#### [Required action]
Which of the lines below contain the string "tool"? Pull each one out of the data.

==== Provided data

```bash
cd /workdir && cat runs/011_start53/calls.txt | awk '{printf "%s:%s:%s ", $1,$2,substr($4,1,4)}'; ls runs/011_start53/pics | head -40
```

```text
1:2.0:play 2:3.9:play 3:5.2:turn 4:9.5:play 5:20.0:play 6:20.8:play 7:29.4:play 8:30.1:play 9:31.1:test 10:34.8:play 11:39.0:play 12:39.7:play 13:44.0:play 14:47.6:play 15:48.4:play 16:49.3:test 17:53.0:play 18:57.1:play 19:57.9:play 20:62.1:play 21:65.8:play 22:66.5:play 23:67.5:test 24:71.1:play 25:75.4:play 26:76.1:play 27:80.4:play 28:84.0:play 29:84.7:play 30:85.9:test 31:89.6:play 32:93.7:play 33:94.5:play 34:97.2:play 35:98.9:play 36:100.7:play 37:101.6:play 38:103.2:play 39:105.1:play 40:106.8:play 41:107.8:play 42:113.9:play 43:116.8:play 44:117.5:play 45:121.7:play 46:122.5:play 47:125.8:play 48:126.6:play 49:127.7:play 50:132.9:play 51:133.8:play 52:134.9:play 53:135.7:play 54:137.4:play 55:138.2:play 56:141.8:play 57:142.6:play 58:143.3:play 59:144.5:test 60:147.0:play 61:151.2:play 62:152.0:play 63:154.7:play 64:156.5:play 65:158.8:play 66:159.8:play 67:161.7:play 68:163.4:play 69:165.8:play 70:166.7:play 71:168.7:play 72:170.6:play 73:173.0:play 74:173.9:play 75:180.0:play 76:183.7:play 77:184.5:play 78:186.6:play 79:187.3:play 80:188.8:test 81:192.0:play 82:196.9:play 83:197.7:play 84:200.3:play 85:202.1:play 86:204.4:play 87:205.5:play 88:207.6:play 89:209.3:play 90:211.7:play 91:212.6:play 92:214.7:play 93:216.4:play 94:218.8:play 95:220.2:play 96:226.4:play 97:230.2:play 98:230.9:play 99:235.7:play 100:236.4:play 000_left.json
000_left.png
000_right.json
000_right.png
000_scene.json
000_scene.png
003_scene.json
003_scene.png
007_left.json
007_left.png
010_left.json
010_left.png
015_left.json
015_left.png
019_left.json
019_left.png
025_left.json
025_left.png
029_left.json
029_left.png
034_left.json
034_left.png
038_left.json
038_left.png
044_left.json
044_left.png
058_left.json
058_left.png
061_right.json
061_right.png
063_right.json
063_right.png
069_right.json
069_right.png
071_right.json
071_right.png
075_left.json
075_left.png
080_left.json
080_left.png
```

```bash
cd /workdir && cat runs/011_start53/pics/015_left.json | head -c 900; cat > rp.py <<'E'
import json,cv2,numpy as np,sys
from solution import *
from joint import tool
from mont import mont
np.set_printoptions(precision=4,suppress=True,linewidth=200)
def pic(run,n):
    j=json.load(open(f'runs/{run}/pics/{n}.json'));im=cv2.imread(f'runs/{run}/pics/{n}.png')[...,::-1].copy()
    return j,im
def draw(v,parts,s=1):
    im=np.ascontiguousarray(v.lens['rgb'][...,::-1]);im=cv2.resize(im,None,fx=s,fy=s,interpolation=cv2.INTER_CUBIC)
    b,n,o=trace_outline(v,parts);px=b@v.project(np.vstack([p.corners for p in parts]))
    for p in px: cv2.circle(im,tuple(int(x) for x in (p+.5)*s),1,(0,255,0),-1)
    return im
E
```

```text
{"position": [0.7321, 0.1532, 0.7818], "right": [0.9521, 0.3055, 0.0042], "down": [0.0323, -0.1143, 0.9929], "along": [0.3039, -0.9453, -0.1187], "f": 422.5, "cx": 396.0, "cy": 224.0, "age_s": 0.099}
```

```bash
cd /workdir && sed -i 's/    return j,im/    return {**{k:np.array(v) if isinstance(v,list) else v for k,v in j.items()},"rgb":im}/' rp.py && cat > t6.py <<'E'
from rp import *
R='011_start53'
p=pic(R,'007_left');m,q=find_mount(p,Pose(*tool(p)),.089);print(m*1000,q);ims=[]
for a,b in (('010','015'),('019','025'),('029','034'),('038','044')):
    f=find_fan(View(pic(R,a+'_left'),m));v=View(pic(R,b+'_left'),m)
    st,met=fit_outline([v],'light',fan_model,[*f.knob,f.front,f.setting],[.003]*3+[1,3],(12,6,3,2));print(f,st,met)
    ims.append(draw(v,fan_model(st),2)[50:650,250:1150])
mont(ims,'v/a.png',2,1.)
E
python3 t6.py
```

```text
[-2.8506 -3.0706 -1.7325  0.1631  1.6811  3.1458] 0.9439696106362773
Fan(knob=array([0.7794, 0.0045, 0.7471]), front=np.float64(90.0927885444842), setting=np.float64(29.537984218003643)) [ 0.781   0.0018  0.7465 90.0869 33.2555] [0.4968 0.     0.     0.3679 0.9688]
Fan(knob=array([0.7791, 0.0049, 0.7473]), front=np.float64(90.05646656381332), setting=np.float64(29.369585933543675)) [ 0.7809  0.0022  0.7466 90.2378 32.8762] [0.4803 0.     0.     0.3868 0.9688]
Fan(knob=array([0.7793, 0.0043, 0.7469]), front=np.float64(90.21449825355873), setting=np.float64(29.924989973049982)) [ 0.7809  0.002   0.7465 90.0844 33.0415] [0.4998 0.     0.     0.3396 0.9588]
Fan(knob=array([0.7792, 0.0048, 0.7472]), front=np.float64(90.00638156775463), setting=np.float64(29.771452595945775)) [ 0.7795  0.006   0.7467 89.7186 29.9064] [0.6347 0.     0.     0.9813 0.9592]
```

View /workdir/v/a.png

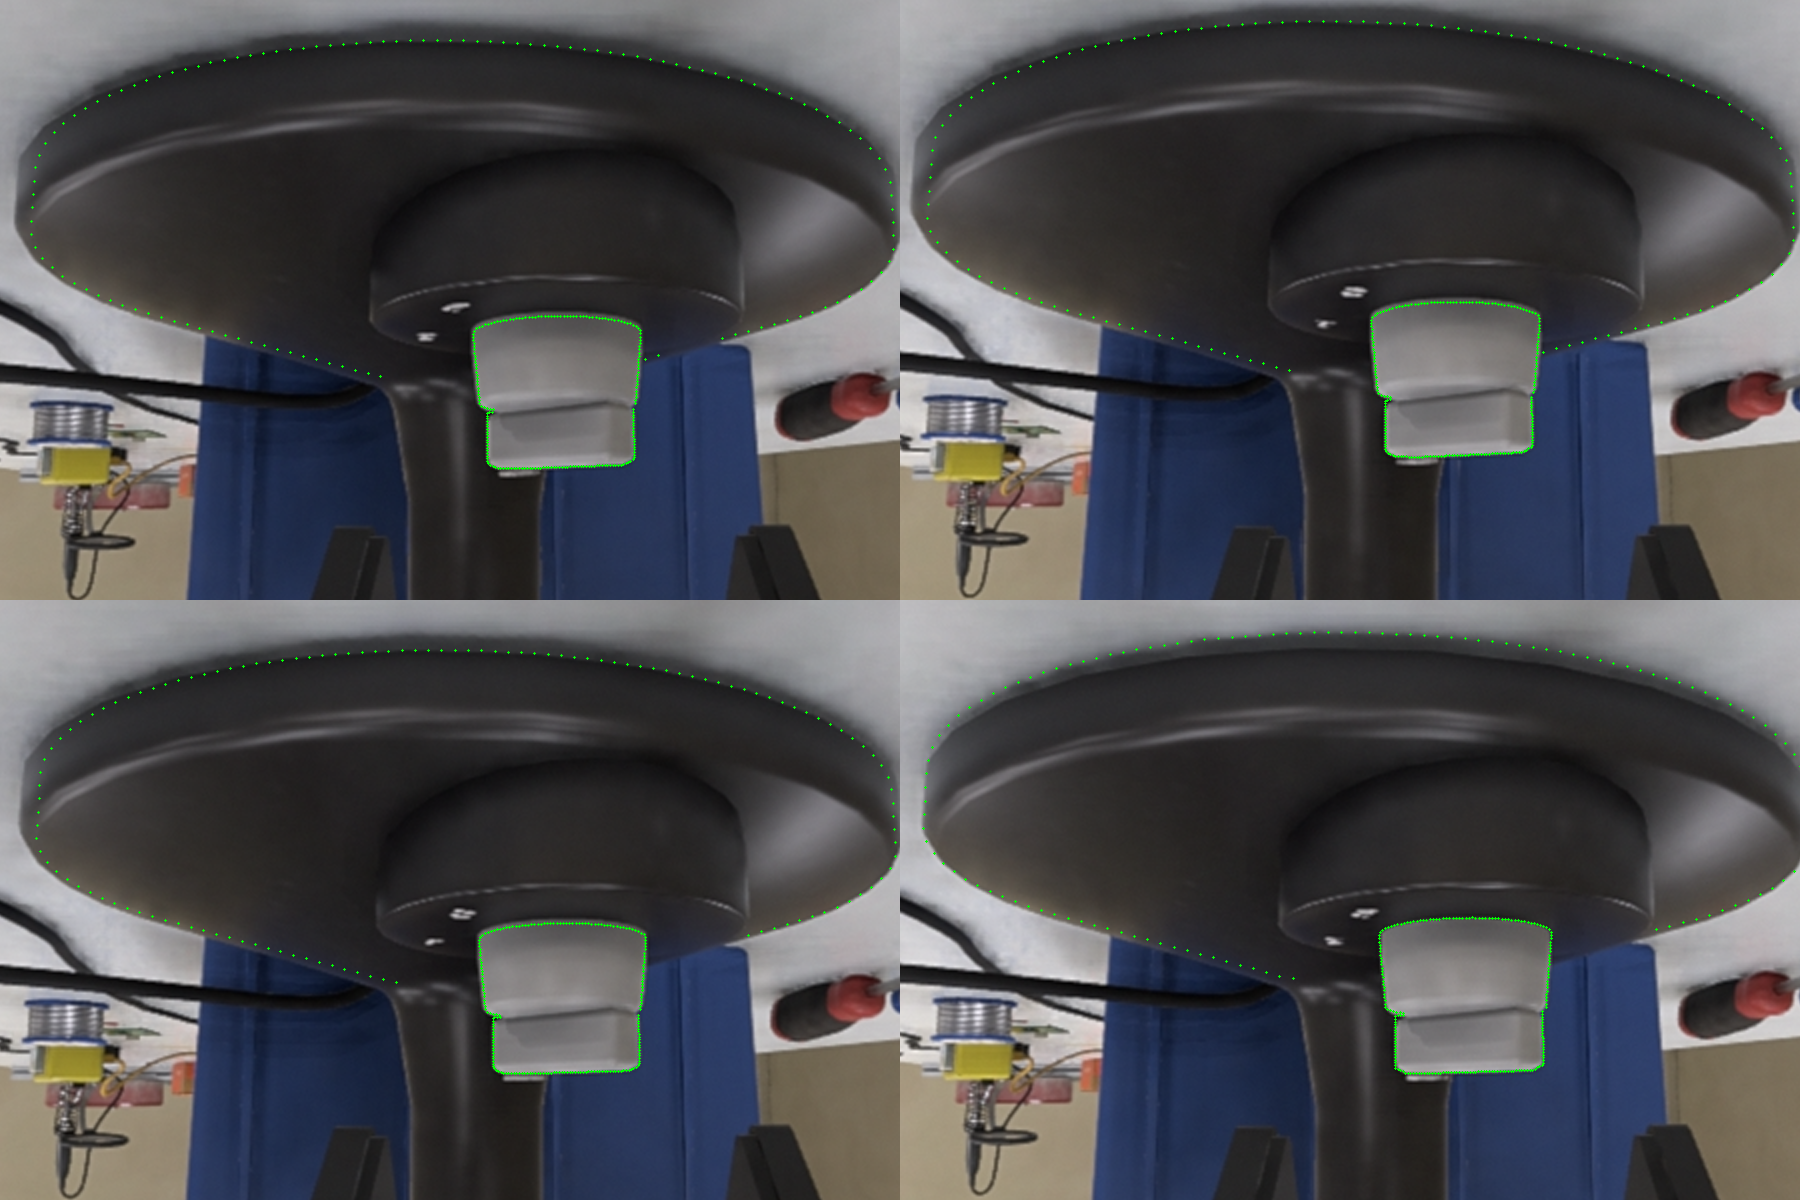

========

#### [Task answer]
from joint import tool
p=pic(R,'007_left');m,q=find_mount(p,Pose(*tool(p)),.089);print(m*1000,q);ims=[]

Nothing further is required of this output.